Further applications include electric taxiing systems at airports. Electric options have been shown to work on 737s and A320s and the OEMs are looking at this closely. Although some products have entered the market, uptake is slow, and it is evolutionary.
“No doubt powered systems, such as the electric wheel, can do the job and some high-level innovation could make this more widely adopted, but I think that before that happens more of today’s aircraft will first have to be consigned to history,” he said. “Airlines don’t have to immediately change the way they taxi but in the future they may be subject to more pressure on this and then a suitable technological solution will emerge. It is probably a matter of when this is likely to arrive, rather than if.”
Asked if Raytheon was actively talking with OEMs about participating at the design stage of future aircraft, Clerkin remarked, “Yes we are and it is ongoing. The OEMs will be looking for reusable architectures, solid state solutions, good partners, and trying to keep things as simple as possible—not over-complex. Technical research will bring forward big improvements at the high end this might include aspects such as full system redundancy, modular and “smart” systems that reconfigure gracefully so as not to lose service. Self-healing architectures will also be made possible by system management software where the protocol tells you what to do, but corrective action can be made manually or automatically.”
Clerkin believes embedding power systems into the structure might become commonplace with sensors placed about the aircraft collecting and distributing data and then reacting directly with other systems, such as actuators.

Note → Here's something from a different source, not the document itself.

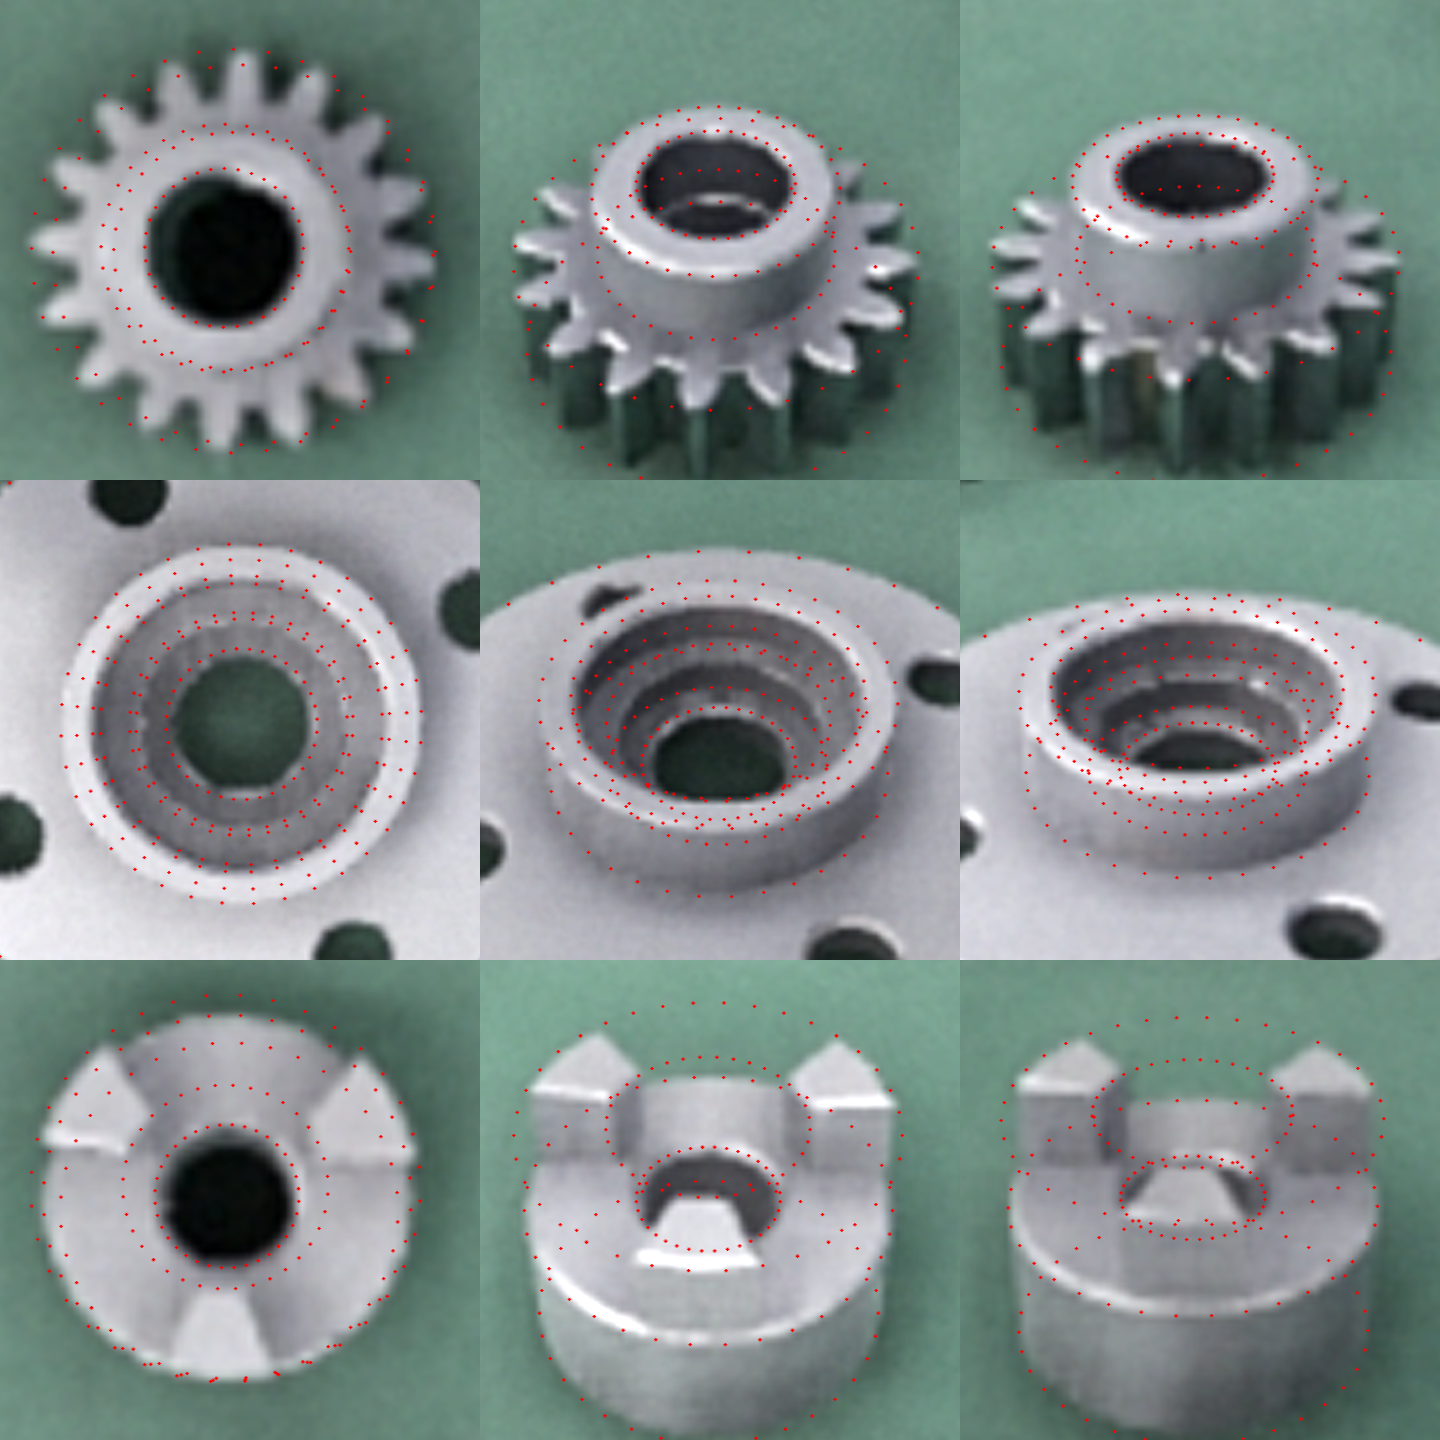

“These electrical devices will be controlled and supported by multi-task systems that will deliver plenty of power where it is needed but within a reduced physical space,” he said. “Fault-finding aboard an aircraft will be made easier, and as the systems and resulting data will be integrated it will be available to pilots and also communicated to the ground for both planned and unscheduled maintenance. New tools will be needed in a commercial aircraft to counter the cyber threat that will grow with ever-expanding open connectivity, and this is being studied at system levels.”
There can be little doubt that the essential technological groundwork for the more-electric aircraft is being tested very comprehensively and is very much on-going, in this instance ahead of the development of the aircraft, which is as it should be to help de-risk one of the most crucial aspects of what will be the next game-changing step in the story of commercial aviation.